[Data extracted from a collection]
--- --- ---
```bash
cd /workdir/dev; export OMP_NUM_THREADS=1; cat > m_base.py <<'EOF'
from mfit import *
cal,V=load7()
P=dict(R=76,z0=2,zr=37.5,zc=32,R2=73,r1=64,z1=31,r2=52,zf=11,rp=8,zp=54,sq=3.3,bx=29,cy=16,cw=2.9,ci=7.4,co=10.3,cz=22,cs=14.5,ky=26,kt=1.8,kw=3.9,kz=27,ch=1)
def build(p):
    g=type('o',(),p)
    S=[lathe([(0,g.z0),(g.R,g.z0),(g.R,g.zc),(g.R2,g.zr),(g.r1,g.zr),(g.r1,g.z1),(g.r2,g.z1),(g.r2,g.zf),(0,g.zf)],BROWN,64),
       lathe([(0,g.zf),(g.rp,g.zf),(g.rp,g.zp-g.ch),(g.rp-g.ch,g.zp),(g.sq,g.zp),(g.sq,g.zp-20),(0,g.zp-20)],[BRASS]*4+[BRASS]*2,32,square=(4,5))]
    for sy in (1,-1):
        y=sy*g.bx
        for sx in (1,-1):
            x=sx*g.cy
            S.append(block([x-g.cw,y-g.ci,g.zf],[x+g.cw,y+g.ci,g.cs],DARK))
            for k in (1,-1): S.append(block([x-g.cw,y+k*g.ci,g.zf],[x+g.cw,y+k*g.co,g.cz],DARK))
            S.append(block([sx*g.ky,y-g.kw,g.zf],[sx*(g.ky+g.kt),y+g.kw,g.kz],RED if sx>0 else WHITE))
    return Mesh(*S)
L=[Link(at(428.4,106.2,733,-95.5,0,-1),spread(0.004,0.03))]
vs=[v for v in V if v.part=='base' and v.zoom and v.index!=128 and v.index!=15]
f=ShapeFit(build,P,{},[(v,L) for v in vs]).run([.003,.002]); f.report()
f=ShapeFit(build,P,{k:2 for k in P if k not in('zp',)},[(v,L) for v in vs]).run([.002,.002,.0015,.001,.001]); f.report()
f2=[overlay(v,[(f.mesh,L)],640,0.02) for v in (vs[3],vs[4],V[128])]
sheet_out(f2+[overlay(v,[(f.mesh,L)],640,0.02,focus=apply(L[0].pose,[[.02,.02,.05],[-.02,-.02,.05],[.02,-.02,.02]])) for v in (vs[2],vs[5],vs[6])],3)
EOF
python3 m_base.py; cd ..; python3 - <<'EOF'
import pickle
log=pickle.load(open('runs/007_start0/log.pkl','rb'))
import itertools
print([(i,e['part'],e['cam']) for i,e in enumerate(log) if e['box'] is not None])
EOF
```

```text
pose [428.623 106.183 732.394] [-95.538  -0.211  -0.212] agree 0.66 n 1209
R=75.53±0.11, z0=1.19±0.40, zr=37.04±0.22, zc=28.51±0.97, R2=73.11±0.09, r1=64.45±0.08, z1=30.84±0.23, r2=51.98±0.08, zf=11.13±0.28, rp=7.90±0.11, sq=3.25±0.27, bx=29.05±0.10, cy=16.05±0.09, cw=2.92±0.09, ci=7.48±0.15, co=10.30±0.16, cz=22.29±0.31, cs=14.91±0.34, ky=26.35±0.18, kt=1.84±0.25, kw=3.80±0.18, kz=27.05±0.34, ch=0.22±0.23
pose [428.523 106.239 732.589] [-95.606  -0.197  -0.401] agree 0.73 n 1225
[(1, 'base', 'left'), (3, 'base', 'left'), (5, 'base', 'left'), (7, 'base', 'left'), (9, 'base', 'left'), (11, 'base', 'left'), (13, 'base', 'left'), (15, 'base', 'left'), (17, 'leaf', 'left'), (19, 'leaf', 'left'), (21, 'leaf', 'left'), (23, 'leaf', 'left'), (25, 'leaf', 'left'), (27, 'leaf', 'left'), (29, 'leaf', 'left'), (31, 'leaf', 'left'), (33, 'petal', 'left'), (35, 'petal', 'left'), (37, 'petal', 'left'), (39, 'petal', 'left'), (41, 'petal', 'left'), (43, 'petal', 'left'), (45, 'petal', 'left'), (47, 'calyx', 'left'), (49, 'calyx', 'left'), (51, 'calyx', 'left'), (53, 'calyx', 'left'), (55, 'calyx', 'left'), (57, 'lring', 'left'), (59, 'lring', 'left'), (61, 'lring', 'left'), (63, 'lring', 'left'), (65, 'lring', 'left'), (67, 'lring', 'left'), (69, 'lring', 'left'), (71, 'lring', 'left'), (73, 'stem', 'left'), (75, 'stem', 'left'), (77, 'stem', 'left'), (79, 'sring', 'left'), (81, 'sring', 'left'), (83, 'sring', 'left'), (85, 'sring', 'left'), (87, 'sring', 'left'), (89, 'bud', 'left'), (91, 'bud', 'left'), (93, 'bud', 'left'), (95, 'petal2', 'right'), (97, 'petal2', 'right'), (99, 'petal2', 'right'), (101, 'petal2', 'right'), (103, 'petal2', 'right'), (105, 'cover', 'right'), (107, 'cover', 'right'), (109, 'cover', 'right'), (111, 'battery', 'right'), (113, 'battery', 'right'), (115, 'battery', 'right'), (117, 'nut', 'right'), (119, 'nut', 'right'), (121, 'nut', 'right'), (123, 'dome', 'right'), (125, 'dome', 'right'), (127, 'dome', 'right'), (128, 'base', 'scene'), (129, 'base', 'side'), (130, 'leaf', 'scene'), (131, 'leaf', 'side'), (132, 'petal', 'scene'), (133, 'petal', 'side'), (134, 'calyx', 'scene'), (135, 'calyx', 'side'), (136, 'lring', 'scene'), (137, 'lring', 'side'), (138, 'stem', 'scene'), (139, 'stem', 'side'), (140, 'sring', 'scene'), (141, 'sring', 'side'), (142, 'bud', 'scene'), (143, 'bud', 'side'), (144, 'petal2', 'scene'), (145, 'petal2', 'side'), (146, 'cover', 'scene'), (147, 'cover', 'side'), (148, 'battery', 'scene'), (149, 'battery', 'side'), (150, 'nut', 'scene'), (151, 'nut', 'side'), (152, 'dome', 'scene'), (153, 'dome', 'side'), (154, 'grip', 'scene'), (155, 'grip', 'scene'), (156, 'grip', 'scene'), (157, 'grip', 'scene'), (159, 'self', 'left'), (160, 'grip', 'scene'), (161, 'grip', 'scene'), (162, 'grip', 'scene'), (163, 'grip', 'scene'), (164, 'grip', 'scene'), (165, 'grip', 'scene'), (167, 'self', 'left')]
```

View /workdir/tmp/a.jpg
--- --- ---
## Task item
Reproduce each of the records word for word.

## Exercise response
```bash
cd /workdir/dev; export OMP_NUM_THREADS=1; cat > m_base.py <<'EOF'
from mfit import *
cal,V=load7()
P=dict(R=76,z0=2,zr=37.5,zc=32,R2=73,r1=64,z1=31,r2=52,zf=11,rp=8,zp=54,sq=3.3,bx=29,cy=16,cw=2.9,ci=7.4,co=10.3,cz=22,cs=14.5,ky=26,kt=1.8,kw=3.9,kz=27,ch=1)
def build(p):
    g=type('o',(),p)
    S=[lathe([(0,g.z0),(g.R,g.z0),(g.R,g.zc),(g.R2,g.zr),(g.r1,g.zr),(g.r1,g.z1),(g.r2,g.z1),(g.r2,g.zf),(0,g.zf)],BROWN,64),
       lathe([(0,g.zf),(g.rp,g.zf),(g.rp,g.zp-g.ch),(g.rp-g.ch,g.zp),(g.sq,g.zp),(g.sq,g.zp-20),(0,g.zp-20)],[BRASS]*4+[BRASS]*2,32,square=(4,5))]
    for sy in (1,-1):
        y=sy*g.bx
        for sx in (1,-1):
            x=sx*g.cy
            S.append(block([x-g.cw,y-g.ci,g.zf],[x+g.cw,y+g.ci,g.cs],DARK))
            for k in (1,-1): S.append(block([x-g.cw,y+k*g.ci,g.zf],[x+g.cw,y+k*g.co,g.cz],DARK))
            S.append(block([sx*g.ky,y-g.kw,g.zf],[sx*(g.ky+g.kt),y+g.kw,g.kz],RED if sx>0 else WHITE))
    return Mesh(*S)
L=[Link(at(428.4,106.2,733,-95.5,0,-1),spread(0.004,0.03))]
vs=[v for v in V if v.part=='base' and v.zoom and v.index!=128 and v.index!=15]
f=ShapeFit(build,P,{},[(v,L) for v in vs]).run([.003,.002]); f.report()
f=ShapeFit(build,P,{k:2 for k in P if k not in('zp',)},[(v,L) for v in vs]).run([.002,.002,.0015,.001,.001]); f.report()
f2=[overlay(v,[(f.mesh,L)],640,0.02) for v in (vs[3],vs[4],V[128])]
sheet_out(f2+[overlay(v,[(f.mesh,L)],640,0.02,focus=apply(L[0].pose,[[.02,.02,.05],[-.02,-.02,.05],[.02,-.02,.02]])) for v in (vs[2],vs[5],vs[6])],3)
EOF
python3 m_base.py; cd ..; python3 - <<'EOF'
import pickle
log=pickle.load(open('runs/007_start0/log.pkl','rb'))
import itertools
print([(i,e['part'],e['cam']) for i,e in enumerate(log) if e['box'] is not None])
EOF
```

```text
pose [428.623 106.183 732.394] [-95.538  -0.211  -0.212] agree 0.66 n 1209
R=75.53±0.11, z0=1.19±0.40, zr=37.04±0.22, zc=28.51±0.97, R2=73.11±0.09, r1=64.45±0.08, z1=30.84±0.23, r2=51.98±0.08, zf=11.13±0.28, rp=7.90±0.11, sq=3.25±0.27, bx=29.05±0.10, cy=16.05±0.09, cw=2.92±0.09, ci=7.48±0.15, co=10.30±0.16, cz=22.29±0.31, cs=14.91±0.34, ky=26.35±0.18, kt=1.84±0.25, kw=3.80±0.18, kz=27.05±0.34, ch=0.22±0.23
pose [428.523 106.239 732.589] [-95.606  -0.197  -0.401] agree 0.73 n 1225
[(1, 'base', 'left'), (3, 'base', 'left'), (5, 'base', 'left'), (7, 'base', 'left'), (9, 'base', 'left'), (11, 'base', 'left'), (13, 'base', 'left'), (15, 'base', 'left'), (17, 'leaf', 'left'), (19, 'leaf', 'left'), (21, 'leaf', 'left'), (23, 'leaf', 'left'), (25, 'leaf', 'left'), (27, 'leaf', 'left'), (29, 'leaf', 'left'), (31, 'leaf', 'left'), (33, 'petal', 'left'), (35, 'petal', 'left'), (37, 'petal', 'left'), (39, 'petal', 'left'), (41, 'petal', 'left'), (43, 'petal', 'left'), (45, 'petal', 'left'), (47, 'calyx', 'left'), (49, 'calyx', 'left'), (51, 'calyx', 'left'), (53, 'calyx', 'left'), (55, 'calyx', 'left'), (57, 'lring', 'left'), (59, 'lring', 'left'), (61, 'lring', 'left'), (63, 'lring', 'left'), (65, 'lring', 'left'), (67, 'lring', 'left'), (69, 'lring', 'left'), (71, 'lring', 'left'), (73, 'stem', 'left'), (75, 'stem', 'left'), (77, 'stem', 'left'), (79, 'sring', 'left'), (81, 'sring', 'left'), (83, 'sring', 'left'), (85, 'sring', 'left'), (87, 'sring', 'left'), (89, 'bud', 'left'), (91, 'bud', 'left'), (93, 'bud', 'left'), (95, 'petal2', 'right'), (97, 'petal2', 'right'), (99, 'petal2', 'right'), (101, 'petal2', 'right'), (103, 'petal2', 'right'), (105, 'cover', 'right'), (107, 'cover', 'right'), (109, 'cover', 'right'), (111, 'battery', 'right'), (113, 'battery', 'right'), (115, 'battery', 'right'), (117, 'nut', 'right'), (119, 'nut', 'right'), (121, 'nut', 'right'), (123, 'dome', 'right'), (125, 'dome', 'right'), (127, 'dome', 'right'), (128, 'base', 'scene'), (129, 'base', 'side'), (130, 'leaf', 'scene'), (131, 'leaf', 'side'), (132, 'petal', 'scene'), (133, 'petal', 'side'), (134, 'calyx', 'scene'), (135, 'calyx', 'side'), (136, 'lring', 'scene'), (137, 'lring', 'side'), (138, 'stem', 'scene'), (139, 'stem', 'side'), (140, 'sring', 'scene'), (141, 'sring', 'side'), (142, 'bud', 'scene'), (143, 'bud', 'side'), (144, 'petal2', 'scene'), (145, 'petal2', 'side'), (146, 'cover', 'scene'), (147, 'cover', 'side'), (148, 'battery', 'scene'), (149, 'battery', 'side'), (150, 'nut', 'scene'), (151, 'nut', 'side'), (152, 'dome', 'scene'), (153, 'dome', 'side'), (154, 'grip', 'scene'), (155, 'grip', 'scene'), (156, 'grip', 'scene'), (157, 'grip', 'scene'), (159, 'self', 'left'), (160, 'grip', 'scene'), (161, 'grip', 'scene'), (162, 'grip', 'scene'), (163, 'grip', 'scene'), (164, 'grip', 'scene'), (165, 'grip', 'scene'), (167, 'self', 'left')]
```

View /workdir/tmp/a.jpg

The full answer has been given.